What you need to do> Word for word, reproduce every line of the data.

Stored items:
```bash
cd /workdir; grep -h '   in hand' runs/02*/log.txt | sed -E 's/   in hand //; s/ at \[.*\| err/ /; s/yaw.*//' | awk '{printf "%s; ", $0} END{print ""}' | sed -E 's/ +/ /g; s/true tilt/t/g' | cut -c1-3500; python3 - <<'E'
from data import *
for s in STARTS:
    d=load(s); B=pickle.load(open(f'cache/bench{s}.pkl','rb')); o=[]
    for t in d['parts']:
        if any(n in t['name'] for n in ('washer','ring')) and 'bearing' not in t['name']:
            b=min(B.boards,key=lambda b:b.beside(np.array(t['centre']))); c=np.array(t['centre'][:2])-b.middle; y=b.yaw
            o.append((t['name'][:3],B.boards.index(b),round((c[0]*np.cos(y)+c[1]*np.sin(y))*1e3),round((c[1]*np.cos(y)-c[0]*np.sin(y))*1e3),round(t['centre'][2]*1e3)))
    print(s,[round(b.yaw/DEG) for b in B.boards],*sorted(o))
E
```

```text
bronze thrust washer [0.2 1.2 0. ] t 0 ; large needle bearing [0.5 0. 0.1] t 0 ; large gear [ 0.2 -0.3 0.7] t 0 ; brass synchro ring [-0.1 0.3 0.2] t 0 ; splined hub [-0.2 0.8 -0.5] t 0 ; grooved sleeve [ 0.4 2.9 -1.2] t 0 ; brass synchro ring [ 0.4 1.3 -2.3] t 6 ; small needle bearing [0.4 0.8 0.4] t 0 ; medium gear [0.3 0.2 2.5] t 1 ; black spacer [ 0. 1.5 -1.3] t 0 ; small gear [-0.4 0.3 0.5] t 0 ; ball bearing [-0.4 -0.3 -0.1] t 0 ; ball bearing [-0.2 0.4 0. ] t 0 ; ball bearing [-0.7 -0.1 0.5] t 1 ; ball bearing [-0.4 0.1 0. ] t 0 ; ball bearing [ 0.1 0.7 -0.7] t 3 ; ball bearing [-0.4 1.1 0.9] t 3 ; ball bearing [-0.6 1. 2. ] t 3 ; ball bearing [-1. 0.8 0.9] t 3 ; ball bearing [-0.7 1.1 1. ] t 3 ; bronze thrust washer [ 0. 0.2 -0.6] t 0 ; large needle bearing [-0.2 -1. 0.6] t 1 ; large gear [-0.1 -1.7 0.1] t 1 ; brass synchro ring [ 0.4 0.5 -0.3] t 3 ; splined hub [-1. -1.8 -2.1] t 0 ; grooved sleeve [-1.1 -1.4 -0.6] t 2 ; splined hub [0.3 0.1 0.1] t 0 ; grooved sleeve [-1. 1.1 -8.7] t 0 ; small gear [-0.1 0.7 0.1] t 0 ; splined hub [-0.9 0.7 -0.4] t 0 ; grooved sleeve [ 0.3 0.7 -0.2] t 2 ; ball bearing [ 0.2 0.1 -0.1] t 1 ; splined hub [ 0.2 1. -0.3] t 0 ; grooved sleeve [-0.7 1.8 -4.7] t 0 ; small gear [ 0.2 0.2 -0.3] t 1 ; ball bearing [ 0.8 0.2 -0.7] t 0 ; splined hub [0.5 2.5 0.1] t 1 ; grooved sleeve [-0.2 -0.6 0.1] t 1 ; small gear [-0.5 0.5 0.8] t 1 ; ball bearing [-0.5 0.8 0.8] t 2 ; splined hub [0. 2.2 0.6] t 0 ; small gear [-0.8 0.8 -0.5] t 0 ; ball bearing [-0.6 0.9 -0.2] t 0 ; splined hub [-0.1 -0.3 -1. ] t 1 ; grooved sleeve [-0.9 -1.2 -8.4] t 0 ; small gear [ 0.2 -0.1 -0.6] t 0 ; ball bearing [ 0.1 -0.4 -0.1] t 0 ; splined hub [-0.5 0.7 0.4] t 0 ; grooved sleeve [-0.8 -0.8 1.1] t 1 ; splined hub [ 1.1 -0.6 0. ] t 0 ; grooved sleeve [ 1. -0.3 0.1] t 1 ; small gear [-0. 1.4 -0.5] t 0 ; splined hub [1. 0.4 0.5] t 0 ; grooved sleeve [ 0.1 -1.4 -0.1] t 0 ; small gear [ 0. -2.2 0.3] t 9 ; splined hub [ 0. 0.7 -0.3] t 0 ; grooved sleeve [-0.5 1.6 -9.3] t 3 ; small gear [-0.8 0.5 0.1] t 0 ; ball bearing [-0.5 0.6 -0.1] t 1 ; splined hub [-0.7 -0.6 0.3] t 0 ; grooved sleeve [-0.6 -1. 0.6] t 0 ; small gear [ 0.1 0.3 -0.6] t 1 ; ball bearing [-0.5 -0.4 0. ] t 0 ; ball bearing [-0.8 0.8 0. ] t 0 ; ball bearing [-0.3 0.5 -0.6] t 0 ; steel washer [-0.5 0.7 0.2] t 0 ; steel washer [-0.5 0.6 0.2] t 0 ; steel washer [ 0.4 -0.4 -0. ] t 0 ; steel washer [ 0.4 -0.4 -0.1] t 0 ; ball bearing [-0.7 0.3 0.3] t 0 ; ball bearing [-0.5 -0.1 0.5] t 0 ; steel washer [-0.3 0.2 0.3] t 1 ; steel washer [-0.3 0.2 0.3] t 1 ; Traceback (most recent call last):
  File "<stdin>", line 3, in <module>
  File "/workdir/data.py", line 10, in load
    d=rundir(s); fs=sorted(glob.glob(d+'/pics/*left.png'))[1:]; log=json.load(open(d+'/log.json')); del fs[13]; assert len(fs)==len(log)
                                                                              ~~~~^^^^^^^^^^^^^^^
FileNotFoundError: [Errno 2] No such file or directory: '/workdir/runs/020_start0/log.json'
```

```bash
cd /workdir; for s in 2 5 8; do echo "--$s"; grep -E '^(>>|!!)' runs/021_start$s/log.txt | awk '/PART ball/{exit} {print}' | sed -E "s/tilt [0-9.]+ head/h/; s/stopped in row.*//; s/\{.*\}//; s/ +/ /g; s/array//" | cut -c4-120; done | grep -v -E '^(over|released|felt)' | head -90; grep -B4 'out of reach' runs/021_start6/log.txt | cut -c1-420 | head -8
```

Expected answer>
```bash
cd /workdir; grep -h '   in hand' runs/02*/log.txt | sed -E 's/   in hand //; s/ at \[.*\| err/ /; s/yaw.*//' | awk '{printf "%s; ", $0} END{print ""}' | sed -E 's/ +/ /g; s/true tilt/t/g' | cut -c1-3500; python3 - <<'E'
from data import *
for s in STARTS:
    d=load(s); B=pickle.load(open(f'cache/bench{s}.pkl','rb')); o=[]
    for t in d['parts']:
        if any(n in t['name'] for n in ('washer','ring')) and 'bearing' not in t['name']:
            b=min(B.boards,key=lambda b:b.beside(np.array(t['centre']))); c=np.array(t['centre'][:2])-b.middle; y=b.yaw
            o.append((t['name'][:3],B.boards.index(b),round((c[0]*np.cos(y)+c[1]*np.sin(y))*1e3),round((c[1]*np.cos(y)-c[0]*np.sin(y))*1e3),round(t['centre'][2]*1e3)))
    print(s,[round(b.yaw/DEG) for b in B.boards],*sorted(o))
E
```

```text
bronze thrust washer [0.2 1.2 0. ] t 0 ; large needle bearing [0.5 0. 0.1] t 0 ; large gear [ 0.2 -0.3 0.7] t 0 ; brass synchro ring [-0.1 0.3 0.2] t 0 ; splined hub [-0.2 0.8 -0.5] t 0 ; grooved sleeve [ 0.4 2.9 -1.2] t 0 ; brass synchro ring [ 0.4 1.3 -2.3] t 6 ; small needle bearing [0.4 0.8 0.4] t 0 ; medium gear [0.3 0.2 2.5] t 1 ; black spacer [ 0. 1.5 -1.3] t 0 ; small gear [-0.4 0.3 0.5] t 0 ; ball bearing [-0.4 -0.3 -0.1] t 0 ; ball bearing [-0.2 0.4 0. ] t 0 ; ball bearing [-0.7 -0.1 0.5] t 1 ; ball bearing [-0.4 0.1 0. ] t 0 ; ball bearing [ 0.1 0.7 -0.7] t 3 ; ball bearing [-0.4 1.1 0.9] t 3 ; ball bearing [-0.6 1. 2. ] t 3 ; ball bearing [-1. 0.8 0.9] t 3 ; ball bearing [-0.7 1.1 1. ] t 3 ; bronze thrust washer [ 0. 0.2 -0.6] t 0 ; large needle bearing [-0.2 -1. 0.6] t 1 ; large gear [-0.1 -1.7 0.1] t 1 ; brass synchro ring [ 0.4 0.5 -0.3] t 3 ; splined hub [-1. -1.8 -2.1] t 0 ; grooved sleeve [-1.1 -1.4 -0.6] t 2 ; splined hub [0.3 0.1 0.1] t 0 ; grooved sleeve [-1. 1.1 -8.7] t 0 ; small gear [-0.1 0.7 0.1] t 0 ; splined hub [-0.9 0.7 -0.4] t 0 ; grooved sleeve [ 0.3 0.7 -0.2] t 2 ; ball bearing [ 0.2 0.1 -0.1] t 1 ; splined hub [ 0.2 1. -0.3] t 0 ; grooved sleeve [-0.7 1.8 -4.7] t 0 ; small gear [ 0.2 0.2 -0.3] t 1 ; ball bearing [ 0.8 0.2 -0.7] t 0 ; splined hub [0.5 2.5 0.1] t 1 ; grooved sleeve [-0.2 -0.6 0.1] t 1 ; small gear [-0.5 0.5 0.8] t 1 ; ball bearing [-0.5 0.8 0.8] t 2 ; splined hub [0. 2.2 0.6] t 0 ; small gear [-0.8 0.8 -0.5] t 0 ; ball bearing [-0.6 0.9 -0.2] t 0 ; splined hub [-0.1 -0.3 -1. ] t 1 ; grooved sleeve [-0.9 -1.2 -8.4] t 0 ; small gear [ 0.2 -0.1 -0.6] t 0 ; ball bearing [ 0.1 -0.4 -0.1] t 0 ; splined hub [-0.5 0.7 0.4] t 0 ; grooved sleeve [-0.8 -0.8 1.1] t 1 ; splined hub [ 1.1 -0.6 0. ] t 0 ; grooved sleeve [ 1. -0.3 0.1] t 1 ; small gear [-0. 1.4 -0.5] t 0 ; splined hub [1. 0.4 0.5] t 0 ; grooved sleeve [ 0.1 -1.4 -0.1] t 0 ; small gear [ 0. -2.2 0.3] t 9 ; splined hub [ 0. 0.7 -0.3] t 0 ; grooved sleeve [-0.5 1.6 -9.3] t 3 ; small gear [-0.8 0.5 0.1] t 0 ; ball bearing [-0.5 0.6 -0.1] t 1 ; splined hub [-0.7 -0.6 0.3] t 0 ; grooved sleeve [-0.6 -1. 0.6] t 0 ; small gear [ 0.1 0.3 -0.6] t 1 ; ball bearing [-0.5 -0.4 0. ] t 0 ; ball bearing [-0.8 0.8 0. ] t 0 ; ball bearing [-0.3 0.5 -0.6] t 0 ; steel washer [-0.5 0.7 0.2] t 0 ; steel washer [-0.5 0.6 0.2] t 0 ; steel washer [ 0.4 -0.4 -0. ] t 0 ; steel washer [ 0.4 -0.4 -0.1] t 0 ; ball bearing [-0.7 0.3 0.3] t 0 ; ball bearing [-0.5 -0.1 0.5] t 0 ; steel washer [-0.3 0.2 0.3] t 1 ; steel washer [-0.3 0.2 0.3] t 1 ; Traceback (most recent call last):
  File "<stdin>", line 3, in <module>
  File "/workdir/data.py", line 10, in load
    d=rundir(s); fs=sorted(glob.glob(d+'/pics/*left.png'))[1:]; log=json.load(open(d+'/log.json')); del fs[13]; assert len(fs)==len(log)
                                                                              ~~~~^^^^^^^^^^^^^^^
FileNotFoundError: [Errno 2] No such file or directory: '/workdir/runs/020_start0/log.json'
```

```bash
cd /workdir; for s in 2 5 8; do echo "--$s"; grep -E '^(>>|!!)' runs/021_start$s/log.txt | awk '/PART ball/{exit} {print}' | sed -E "s/tilt [0-9.]+ head/h/; s/stopped in row.*//; s/\{.*\}//; s/ +/ /g; s/array//" | cut -c4-120; done | grep -v -E '^(over|released|felt)' | head -90; grep -B4 'out of reach' runs/021_start6/log.txt | cut -c1-420 | head -8
```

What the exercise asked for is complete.